Harold K. Douthit is chairman and chief executive officer of Douthit Communications, Inc., an Ohio-based company that produces 26 publications, including award-winning community newspapers, specialty newspapers and a group of real estate magazines serving the Great Lakes and Southwest regions. He has devoted his career to serving an under-served market, the suburbs, and pioneered in the development of new printing technology that gave newspapers the production speed and efficiency to compete with electronic media. His ten award-winning weekly newspapers in Ohio have been called "models of superior writing and keen coverage of local events" by the Ohio Newspaper Association. His flagship paper, The Chagrin Valley Times, won the General Excellence Award as Ohio's finest weekly newspaper five consecutive years. His own weekly column has received the association's top award for column writing. Mr. Douthit is a founder and chairman of the Ohio Coalition for Open Government, which champions freedom of information issues. He pressed for passage of a bill before the State Legislature that would establish the nation's most comprehensive law requiring open government records and led the Ohio Coalition for Open Government in its efforts to bring a landmark case before Ohio's highest court to require government agencies to make records available to the press and public.
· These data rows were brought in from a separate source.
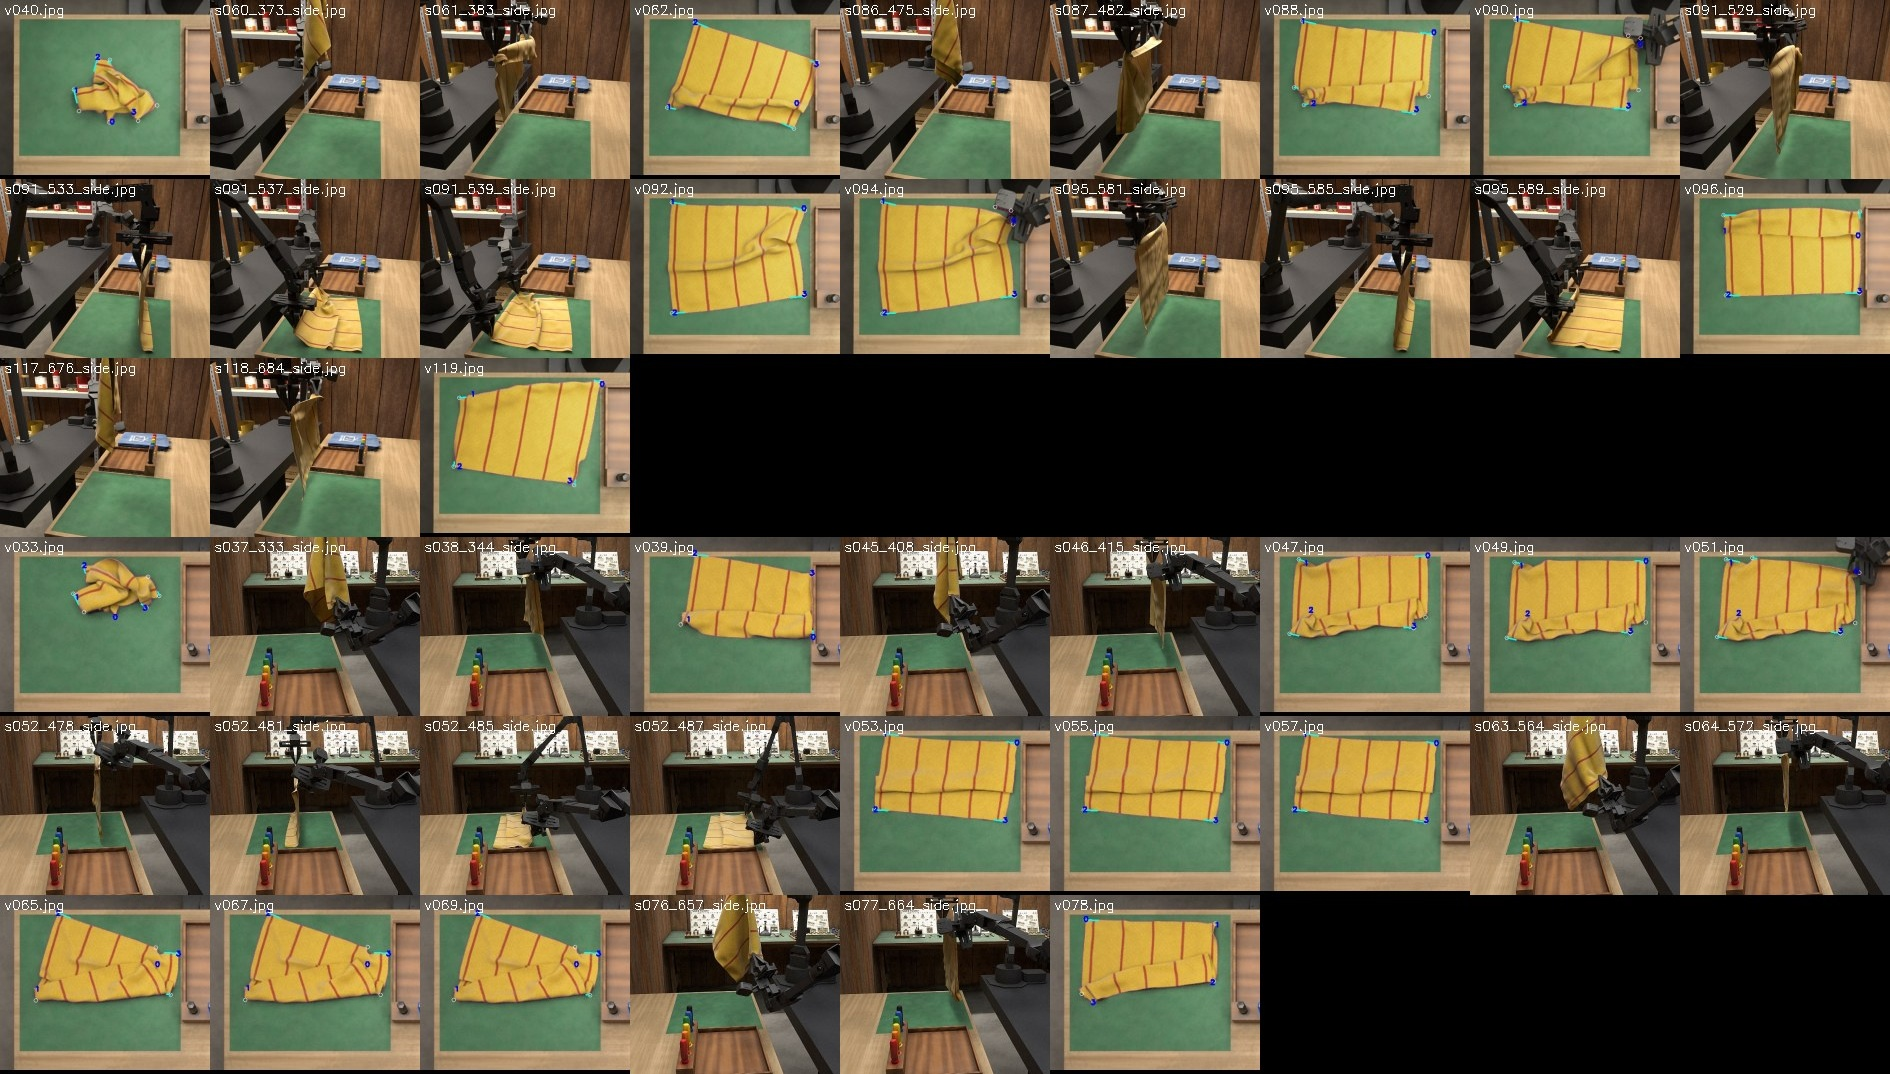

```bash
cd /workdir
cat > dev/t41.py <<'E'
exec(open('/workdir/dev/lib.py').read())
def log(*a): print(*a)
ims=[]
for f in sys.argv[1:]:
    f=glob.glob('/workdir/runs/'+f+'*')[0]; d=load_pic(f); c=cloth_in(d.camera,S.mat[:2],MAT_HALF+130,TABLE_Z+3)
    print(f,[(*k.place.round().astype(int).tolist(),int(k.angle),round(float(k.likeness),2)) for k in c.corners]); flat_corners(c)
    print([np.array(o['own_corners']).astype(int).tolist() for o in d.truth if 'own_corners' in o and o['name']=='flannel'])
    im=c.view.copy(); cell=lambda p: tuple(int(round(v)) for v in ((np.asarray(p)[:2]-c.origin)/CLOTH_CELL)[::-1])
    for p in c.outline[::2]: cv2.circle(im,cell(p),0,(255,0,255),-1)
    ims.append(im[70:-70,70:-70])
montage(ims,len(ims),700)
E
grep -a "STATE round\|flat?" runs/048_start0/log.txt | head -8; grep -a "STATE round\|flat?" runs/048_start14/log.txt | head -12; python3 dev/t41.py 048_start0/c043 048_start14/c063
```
John L. Hulteng (1921-1996), journalist, educator and author, was a legend in journalism education. A newspaperman for ten years in the Midwest and on the East Coast, he resigned as editorial page editor of The Providence Journal and Bulletin to join the faculty of the University of Oregon at Eugene in 1955. He remained on the Oregon faculty for 22 years, serving as dean for seven of them. He was a professor at Stanford University for nine years before retiring in 1986, and also served for a year as assistant director of the Communication Institute of the East-West Center at the University of Hawaii. He was the author of seven books on journalism and journalism ethics, including textbooks used in more than 100 universities. One of his books, commissioned by the American Society of Newspaper Editors, was an ethics handbook used in newspaper offices throughout the country. It has recently been reissued in seven foreign languages. An editorial in The Register-Guard of Eugene, Ore., March 13 noting his passing and praising his contributions called his book, The Opinion Function, "The best American book on the peculiar craft of editorial writing." Mr. Hulteng was a Nieman Fellow at Harvard and received numerous awards for teaching and for service to journalism. The University of North Dakota, where he earned his undergraduate degree, gave him its Distinguished Service Award in 1972. He was an honorary lifetime member of the Oregon Newspaper Publishers Association. He was president of the American Association of Schools and Departments of Journalism in 1966-67.